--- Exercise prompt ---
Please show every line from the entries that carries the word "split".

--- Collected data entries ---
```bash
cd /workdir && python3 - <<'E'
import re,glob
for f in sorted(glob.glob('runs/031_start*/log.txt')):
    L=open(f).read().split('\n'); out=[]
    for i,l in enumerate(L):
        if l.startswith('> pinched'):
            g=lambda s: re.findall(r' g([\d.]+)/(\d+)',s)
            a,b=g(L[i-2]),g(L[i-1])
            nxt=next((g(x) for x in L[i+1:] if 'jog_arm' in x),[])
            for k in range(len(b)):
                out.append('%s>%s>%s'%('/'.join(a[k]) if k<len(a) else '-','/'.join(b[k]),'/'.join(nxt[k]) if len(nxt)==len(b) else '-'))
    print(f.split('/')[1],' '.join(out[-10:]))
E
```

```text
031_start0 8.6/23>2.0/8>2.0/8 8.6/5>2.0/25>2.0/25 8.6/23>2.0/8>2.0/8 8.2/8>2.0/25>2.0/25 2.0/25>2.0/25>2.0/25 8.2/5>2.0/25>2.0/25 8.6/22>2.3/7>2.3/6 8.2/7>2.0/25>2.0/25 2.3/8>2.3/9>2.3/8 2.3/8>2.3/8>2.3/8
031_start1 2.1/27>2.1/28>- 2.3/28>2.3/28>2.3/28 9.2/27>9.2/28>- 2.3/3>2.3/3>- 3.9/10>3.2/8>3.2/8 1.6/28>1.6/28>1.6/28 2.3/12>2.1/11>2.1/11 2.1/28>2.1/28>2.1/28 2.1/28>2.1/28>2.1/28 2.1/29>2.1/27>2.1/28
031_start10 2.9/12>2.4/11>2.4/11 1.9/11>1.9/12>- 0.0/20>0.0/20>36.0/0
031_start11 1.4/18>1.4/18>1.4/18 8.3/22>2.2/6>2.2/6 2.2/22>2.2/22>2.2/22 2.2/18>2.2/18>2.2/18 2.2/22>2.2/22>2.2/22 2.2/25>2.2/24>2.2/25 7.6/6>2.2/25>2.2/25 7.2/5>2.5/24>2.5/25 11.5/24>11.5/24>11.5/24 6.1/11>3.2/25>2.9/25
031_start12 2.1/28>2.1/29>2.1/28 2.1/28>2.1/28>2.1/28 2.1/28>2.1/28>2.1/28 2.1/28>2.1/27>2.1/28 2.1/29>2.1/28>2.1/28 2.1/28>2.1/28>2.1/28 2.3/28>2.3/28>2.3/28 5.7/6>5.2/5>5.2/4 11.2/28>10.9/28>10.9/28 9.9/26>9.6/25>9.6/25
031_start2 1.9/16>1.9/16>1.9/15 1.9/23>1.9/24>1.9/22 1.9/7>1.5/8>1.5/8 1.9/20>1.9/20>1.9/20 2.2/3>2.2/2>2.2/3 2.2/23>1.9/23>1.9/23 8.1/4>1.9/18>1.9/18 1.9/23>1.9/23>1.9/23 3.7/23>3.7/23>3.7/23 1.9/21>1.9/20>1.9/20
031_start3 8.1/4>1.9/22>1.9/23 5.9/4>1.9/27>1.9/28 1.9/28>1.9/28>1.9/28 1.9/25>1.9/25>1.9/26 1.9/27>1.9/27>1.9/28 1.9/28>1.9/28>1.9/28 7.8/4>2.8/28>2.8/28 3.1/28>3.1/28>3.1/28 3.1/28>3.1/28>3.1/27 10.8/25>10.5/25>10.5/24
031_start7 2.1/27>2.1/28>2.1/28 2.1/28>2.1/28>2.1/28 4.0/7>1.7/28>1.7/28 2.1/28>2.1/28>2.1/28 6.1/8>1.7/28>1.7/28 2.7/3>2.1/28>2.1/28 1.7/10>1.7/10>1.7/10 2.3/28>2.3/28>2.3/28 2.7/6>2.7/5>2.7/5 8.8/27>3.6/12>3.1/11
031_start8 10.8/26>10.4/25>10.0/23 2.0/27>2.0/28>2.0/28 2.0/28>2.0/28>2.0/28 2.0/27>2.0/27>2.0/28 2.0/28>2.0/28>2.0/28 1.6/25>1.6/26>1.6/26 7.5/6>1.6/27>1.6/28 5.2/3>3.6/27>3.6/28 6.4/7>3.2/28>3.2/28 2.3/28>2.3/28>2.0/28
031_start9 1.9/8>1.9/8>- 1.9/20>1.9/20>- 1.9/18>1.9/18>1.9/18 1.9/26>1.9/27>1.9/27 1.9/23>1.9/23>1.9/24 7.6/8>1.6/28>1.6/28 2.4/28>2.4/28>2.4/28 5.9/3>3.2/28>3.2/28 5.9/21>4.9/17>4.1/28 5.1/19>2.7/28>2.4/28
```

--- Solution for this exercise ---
    L=open(f).read().split('\n'); out=[]
    print(f.split('/')[1],' '.join(out[-10:]))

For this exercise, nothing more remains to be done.